Paris, Jan 4 (AFP) The French government announced an "action plan" Friday to counter attempts by migrants to cross the Channel to Britain by sea, which will include an increase in coastguard patrols and ramped up surveillance in ports.
"This plan should enable us to end these crossings," the French statement said, adding that they were "not only illegal but also extremely dangerous.
"It's in our interest, as well as the United Kingdom's, to do everything to prevent new networks (of people smugglers) developing which would likely attract irregular migrants to our shores again," it added.
A British navy ship was patrolling the Channel on Friday in addition to other French and British coastguard boats which watch over the 21 miles (33 kilometres) of sea that separate France and Britain at its narrowest point.
The promise of extra patrols and police checks in ports aimed at stopping migrants trying to cross the Channel contradicts an earlier statement on Friday by French government spokesman Benjamin Griveaux.

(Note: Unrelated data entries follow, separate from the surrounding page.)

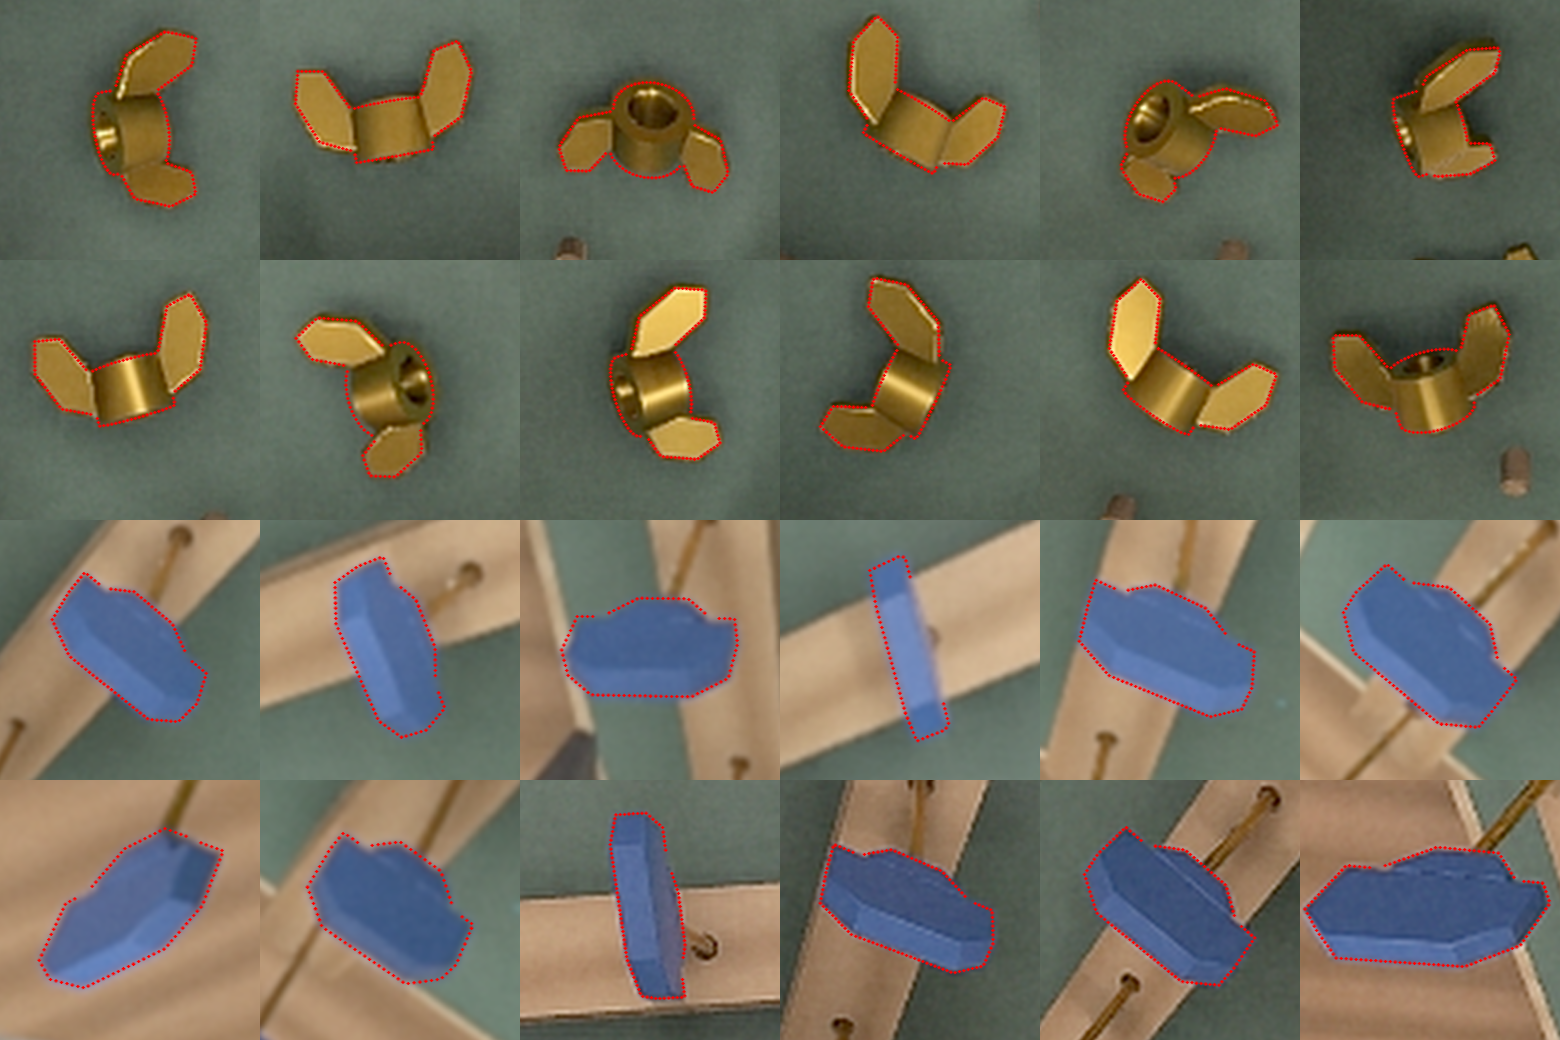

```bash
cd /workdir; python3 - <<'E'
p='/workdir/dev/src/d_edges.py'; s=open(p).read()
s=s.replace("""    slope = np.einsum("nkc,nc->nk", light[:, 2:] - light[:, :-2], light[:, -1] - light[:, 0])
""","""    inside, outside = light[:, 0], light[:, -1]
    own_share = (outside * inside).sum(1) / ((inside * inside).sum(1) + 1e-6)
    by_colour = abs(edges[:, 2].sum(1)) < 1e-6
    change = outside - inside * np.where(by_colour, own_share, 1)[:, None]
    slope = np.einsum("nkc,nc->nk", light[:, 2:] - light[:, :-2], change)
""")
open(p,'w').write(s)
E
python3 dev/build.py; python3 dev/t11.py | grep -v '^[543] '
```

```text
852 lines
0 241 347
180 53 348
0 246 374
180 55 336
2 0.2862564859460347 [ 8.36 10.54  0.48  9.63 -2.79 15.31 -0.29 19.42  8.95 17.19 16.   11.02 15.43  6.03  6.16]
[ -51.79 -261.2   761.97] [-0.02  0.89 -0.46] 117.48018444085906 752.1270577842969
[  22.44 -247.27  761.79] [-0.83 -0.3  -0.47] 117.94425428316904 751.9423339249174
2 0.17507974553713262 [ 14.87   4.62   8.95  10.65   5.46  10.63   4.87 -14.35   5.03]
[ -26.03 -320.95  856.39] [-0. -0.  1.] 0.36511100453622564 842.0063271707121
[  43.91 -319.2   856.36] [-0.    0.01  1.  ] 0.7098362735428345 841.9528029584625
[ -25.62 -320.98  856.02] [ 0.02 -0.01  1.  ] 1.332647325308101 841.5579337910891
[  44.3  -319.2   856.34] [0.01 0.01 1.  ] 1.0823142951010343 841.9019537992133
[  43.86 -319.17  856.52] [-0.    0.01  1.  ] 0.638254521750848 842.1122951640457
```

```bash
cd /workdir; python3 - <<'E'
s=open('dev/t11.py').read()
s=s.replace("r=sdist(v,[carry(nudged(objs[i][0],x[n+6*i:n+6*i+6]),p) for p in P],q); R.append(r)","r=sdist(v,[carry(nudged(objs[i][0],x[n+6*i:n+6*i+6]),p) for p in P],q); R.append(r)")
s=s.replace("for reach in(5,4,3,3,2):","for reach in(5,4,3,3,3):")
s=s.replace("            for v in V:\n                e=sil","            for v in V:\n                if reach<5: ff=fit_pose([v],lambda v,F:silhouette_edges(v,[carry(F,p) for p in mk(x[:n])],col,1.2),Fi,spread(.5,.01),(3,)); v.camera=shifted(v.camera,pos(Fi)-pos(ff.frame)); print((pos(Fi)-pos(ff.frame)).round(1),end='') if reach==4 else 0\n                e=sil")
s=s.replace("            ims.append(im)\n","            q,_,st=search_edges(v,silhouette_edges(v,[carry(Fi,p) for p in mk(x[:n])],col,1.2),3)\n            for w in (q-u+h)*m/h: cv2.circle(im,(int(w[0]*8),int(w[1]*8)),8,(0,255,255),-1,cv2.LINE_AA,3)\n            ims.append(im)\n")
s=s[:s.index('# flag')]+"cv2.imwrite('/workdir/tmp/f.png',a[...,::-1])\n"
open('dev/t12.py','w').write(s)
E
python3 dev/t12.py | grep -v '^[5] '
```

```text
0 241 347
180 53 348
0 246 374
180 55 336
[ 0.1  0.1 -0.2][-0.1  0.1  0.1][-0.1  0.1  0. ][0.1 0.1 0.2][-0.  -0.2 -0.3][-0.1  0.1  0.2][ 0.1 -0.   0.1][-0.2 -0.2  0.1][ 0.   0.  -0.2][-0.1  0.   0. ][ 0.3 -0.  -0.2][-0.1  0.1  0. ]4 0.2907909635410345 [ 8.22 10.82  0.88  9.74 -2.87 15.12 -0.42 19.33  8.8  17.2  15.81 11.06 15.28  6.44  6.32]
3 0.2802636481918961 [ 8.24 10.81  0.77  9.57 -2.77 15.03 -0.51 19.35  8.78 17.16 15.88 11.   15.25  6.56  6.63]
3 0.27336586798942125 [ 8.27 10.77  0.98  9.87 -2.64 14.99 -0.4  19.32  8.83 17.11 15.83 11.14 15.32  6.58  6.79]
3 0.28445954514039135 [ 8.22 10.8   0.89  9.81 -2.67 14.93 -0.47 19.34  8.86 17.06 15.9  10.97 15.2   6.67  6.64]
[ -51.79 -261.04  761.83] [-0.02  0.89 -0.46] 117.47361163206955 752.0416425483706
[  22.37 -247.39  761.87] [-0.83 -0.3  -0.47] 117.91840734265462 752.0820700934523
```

Griveaux told a news conference that "there is no requirement to increase any further the resources there which are working very well and are proving their worth."
He downplayed the severity of what British Home Secretary Sajid Javid has termed a "major incident" by comparing the number of arrivals in Britain to the number of people crossing the Mediterranean by sea.
"We are not talking about the same level at all," Griveaux said.
A total of 504 people, the vast majority in the last two months, attempted to cross the Channel to Britain in 2018, with 276 successful in reaching British waters, according to the latest figures from the French interior ministry.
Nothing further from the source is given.